In addition, regulations made under section 30(3) may create further offences punishable on the penalty regime in section 49B(2) of the National Environmental Management Act, 1998. Environmental management inspectors may issue compliance notices under section 31L and directors may face personal liability under section 34(7) where they fail to take reasonable steps to prevent offences.
Continuity is also ensured: The Declaration of Greenhouse Gases as Priority Air Pollutants, the National Pollution Prevention Plans Regulations and the National Greenhouse Gas Emissions Reporting Regulations promulgated under NEMAQA, continue to apply by virtue of section 37 of the Climate Change Act. Approved pollution prevention plans are deemed to be mitigation plans for the first carbon budget cycle under section 27(5). Where a mining company has already submitted a pollution prevention plan under NEMAQA, that dataset should be used as the starting point, as those plans are deemed mitigation plans for the first carbon budget cycle.
The Draft National Greenhouse Gas Carbon Budget and Mitigation Plan Regulations were published for comment earlier this year. The public consultation window was open from 1 August to 30 September 2025.
Mining companies must develop mitigation plans that reduce emissions within their allocated carbon budgets. Carbon budgets are allocated with reference to best available science, socio-economic impacts and practicable environmental options under section 27(2). To secure approval of mitigation plans under section 27(4), companies should build a bankable abatement portfolio such as ventilation air methane oxidation, coal mine methane capture and utilisation, diesel displacement, electrification, process efficiency improvements and on‑site renewables, sequenced against realistic production profiles.
Companies must also establish internal controls to meet the annual reporting and corrective action obligations in section 27(6) and link abatement to capital allocation, mine planning and procurement.

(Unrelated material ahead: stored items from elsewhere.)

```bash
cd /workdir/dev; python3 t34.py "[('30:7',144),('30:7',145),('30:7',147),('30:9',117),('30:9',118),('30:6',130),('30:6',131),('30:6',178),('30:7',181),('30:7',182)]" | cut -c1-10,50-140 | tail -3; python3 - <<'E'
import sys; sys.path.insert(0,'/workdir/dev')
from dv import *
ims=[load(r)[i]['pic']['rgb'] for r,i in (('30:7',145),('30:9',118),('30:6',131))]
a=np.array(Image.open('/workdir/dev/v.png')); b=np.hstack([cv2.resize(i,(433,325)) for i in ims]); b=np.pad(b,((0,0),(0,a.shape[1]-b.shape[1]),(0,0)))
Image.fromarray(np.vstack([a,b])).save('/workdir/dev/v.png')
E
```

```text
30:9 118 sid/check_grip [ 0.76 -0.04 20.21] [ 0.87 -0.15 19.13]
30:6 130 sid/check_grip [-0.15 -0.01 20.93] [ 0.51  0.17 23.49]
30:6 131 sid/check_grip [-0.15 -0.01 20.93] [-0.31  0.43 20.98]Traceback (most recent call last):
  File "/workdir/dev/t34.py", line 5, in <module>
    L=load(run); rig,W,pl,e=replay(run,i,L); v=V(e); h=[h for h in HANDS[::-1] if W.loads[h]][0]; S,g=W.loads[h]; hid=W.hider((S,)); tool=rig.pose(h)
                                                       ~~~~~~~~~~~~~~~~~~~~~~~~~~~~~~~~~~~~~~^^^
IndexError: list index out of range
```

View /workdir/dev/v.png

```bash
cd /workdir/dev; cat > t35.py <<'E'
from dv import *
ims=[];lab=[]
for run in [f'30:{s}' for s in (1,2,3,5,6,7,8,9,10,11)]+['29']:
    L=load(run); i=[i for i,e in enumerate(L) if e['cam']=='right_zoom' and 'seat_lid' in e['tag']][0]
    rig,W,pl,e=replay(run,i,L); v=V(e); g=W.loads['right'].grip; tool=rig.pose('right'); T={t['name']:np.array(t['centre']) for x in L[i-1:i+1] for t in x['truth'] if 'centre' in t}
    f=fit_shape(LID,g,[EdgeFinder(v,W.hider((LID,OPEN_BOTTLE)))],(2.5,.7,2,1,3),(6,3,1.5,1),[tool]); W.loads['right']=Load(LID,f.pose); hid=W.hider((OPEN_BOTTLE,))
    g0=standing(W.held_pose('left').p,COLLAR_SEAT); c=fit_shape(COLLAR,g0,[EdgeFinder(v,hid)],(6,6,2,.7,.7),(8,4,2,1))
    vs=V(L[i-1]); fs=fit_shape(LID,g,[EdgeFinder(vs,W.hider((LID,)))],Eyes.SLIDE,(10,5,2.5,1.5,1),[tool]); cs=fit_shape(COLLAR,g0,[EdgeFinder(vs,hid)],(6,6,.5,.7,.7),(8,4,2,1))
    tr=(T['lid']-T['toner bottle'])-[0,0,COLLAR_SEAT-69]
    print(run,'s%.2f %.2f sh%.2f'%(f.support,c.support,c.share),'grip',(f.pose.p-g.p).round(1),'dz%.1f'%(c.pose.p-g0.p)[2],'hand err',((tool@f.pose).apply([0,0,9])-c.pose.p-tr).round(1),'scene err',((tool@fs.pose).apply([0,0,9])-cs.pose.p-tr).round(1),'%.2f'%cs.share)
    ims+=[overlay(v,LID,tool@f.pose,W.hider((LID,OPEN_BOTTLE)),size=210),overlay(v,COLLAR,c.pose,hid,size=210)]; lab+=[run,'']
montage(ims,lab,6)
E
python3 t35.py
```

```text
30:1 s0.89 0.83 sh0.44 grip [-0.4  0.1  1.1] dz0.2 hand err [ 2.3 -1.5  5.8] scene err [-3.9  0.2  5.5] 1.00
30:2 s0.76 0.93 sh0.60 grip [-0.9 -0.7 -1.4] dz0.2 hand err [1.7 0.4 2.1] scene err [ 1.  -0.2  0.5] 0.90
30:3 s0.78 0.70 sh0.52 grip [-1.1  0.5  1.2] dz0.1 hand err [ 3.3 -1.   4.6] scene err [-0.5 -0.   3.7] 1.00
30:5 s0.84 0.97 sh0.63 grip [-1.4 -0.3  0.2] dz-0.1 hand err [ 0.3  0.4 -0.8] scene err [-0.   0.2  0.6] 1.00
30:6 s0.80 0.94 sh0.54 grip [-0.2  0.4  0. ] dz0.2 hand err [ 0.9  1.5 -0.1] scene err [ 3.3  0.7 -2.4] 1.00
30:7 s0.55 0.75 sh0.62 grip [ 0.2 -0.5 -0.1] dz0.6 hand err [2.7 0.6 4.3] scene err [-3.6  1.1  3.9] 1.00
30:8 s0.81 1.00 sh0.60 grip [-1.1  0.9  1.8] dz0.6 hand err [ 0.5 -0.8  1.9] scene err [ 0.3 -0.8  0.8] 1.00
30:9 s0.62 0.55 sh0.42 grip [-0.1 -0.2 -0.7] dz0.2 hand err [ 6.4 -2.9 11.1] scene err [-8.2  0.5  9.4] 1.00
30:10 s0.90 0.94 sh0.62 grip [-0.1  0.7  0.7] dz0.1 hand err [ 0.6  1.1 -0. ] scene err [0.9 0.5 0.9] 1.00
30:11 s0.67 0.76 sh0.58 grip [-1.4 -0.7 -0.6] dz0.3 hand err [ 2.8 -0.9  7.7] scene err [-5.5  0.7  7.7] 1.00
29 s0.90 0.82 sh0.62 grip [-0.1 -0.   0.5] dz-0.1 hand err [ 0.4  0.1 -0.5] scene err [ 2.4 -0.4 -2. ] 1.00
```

In parallel, they should engage early on sectoral emissions targets under section 25 and on listed activities and thresholds under section 26. However, it is important note that these sectoral emissions targets have yet to be determined. Mining companies must also factor in the interaction with the Carbon Tax Act, 2019, including the likelihood of higher effective tax rates where emissions exceed allocated budgets once the carbon budget regulations take effect.
With mining identified as a priority sector, what does this mean for mining in light of the Act establishing a national emissions trajectory and sectoral emission targets?
As a priority sector, mining will be governed by the full cascade of obligations under the Climate Change Act. Ministers responsible for the various sectors must convert emissions targets into action by adopting policies and measures, integrating them into sector plans and reporting annually to the Presidency under section 25(6), section 25(11) and section 25(12). This must ensure alignment with the national emissions trajectory and establish clear short-, medium- and long‑term goals, as required by section 25(4).
For mining companies, carbon budgets will be allocated regardless of whether a mine is new or long‑established. The Minister must publish a list of activities and carbon dioxide‑equivalent thresholds covering all identified greenhouse gases ("GHGs") under section 26.
This notice applies to both existing and new activities in terms of section 26(3)(a). Once listed and above the relevant threshold, companies must operate within multi‑period carbon budgets, implement approved mitigation plans and report annually to the Minister under sections 27(3) to 27(6). This includes describing corrective measures where reporting indicates that a budget may be exceeded, as required by section 27(6)(e).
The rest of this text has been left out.